Peru seemed to me then a sort of pre-Castro Cuba, with most of the land owned by a few, many of them foreigners from the United States and Japan; the petroleum reserves and industry controlled by and the profits shared by a few (under a collusive contract entered into by a few wealthy local profiteers and Standard Oil); and an urban population largely consisting of poor squatters and a few hopelessly underfinanced private entrepreneurs.

The oligarchy that ran the country relied heavily on its armed forces, paid and supplied largely by the United States and commanded by a locally compliant ally of the Pentagon. Whenever a truly radical—and, of necessity, anti-U.S.—figure emerged from an election, he would be swiftly overthrown by the armed forces, always with scant or no objection from the true caudillo, the American ambassador.

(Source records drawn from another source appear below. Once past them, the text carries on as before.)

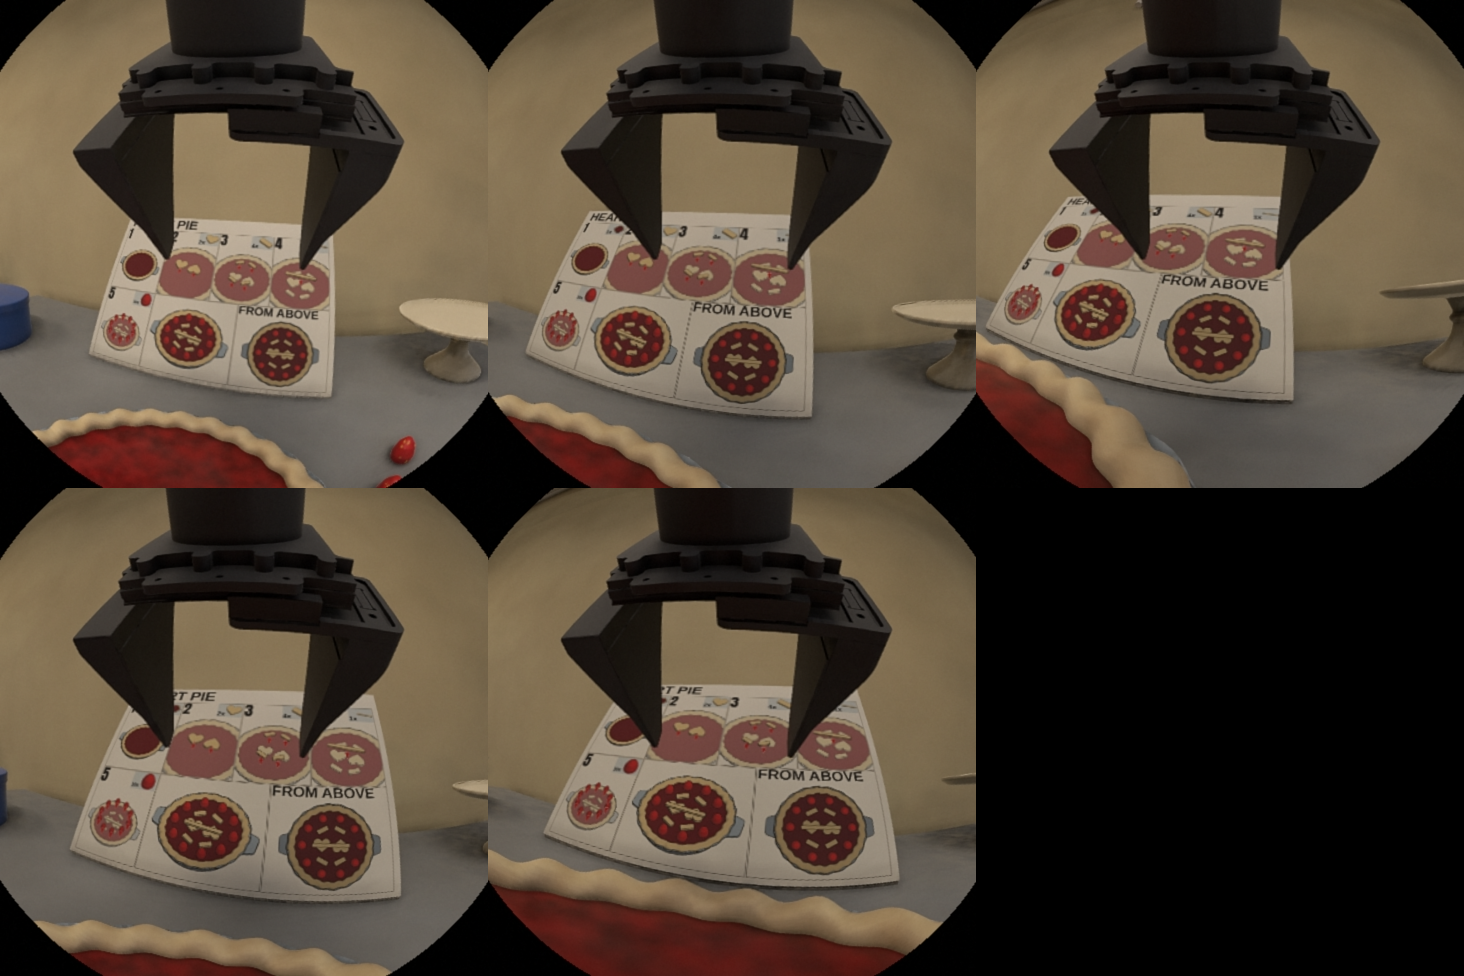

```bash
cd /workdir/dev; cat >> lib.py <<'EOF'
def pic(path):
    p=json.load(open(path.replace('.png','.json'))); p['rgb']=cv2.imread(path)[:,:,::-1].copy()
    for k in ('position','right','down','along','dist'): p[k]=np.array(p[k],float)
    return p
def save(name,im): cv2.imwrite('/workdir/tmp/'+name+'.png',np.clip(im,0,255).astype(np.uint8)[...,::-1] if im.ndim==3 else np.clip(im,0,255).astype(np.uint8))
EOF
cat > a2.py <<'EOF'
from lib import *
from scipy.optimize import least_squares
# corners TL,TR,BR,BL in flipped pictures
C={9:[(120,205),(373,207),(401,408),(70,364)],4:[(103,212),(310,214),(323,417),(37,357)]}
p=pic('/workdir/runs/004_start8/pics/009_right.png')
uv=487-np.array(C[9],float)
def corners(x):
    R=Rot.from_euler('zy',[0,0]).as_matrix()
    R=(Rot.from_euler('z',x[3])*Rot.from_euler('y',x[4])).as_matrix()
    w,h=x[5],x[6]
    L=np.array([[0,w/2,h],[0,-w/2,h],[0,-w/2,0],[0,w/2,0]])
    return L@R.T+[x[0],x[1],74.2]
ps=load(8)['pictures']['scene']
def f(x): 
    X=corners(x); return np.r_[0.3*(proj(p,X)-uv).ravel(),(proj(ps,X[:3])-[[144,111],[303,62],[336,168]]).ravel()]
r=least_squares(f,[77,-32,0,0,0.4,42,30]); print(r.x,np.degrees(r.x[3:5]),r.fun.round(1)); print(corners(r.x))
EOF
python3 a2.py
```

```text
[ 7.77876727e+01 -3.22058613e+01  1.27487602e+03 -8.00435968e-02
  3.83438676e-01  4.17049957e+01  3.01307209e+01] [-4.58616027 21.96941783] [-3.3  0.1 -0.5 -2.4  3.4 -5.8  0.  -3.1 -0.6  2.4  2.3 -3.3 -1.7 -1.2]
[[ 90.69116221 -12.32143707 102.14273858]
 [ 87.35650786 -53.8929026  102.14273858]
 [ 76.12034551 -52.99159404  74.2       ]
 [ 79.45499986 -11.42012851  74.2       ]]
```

In fact, my years working for the Peace Corps demonstrated to me (this was not something I’d expected or looked for) that U.S. policy, heavy-handed and with no questions asked, was to side with power and maintain that power. We opposed, and scorned, even the most basic ideas we had thoroughly accepted at home. Worker rights, a minimum wage, the value of widespread ownership of property, the dangers of a society based on class and race, the necessity of upward social mobility—all those were opposed, almost instinctively, by an army of American bureaucrats living in a style and on a scale far above what most had experienced back in the United States

The most powerful person in any Latin American country, including its own elected or self-appointed leaders, was the American ambassador. And because this was in the most heated time of the Cold War, virtually all of those who opposed the “Colossus of the North,” whether explicitly or merely through striving for some small part of the democracy we allegedly supported around the world, were labeled “leftists” or simply “Communists.” One thing I learned early: If officials call a man a Communist often enough and loudly enough, he will almost certainly become one.

It was clear from the day I arrived in Peru that the most unpopular person in the country, among ordinary people, was the American ambassador. I also saw that in country after country throughout Latin America we were doing the same thing and had been doing it for as long as anyone could remember.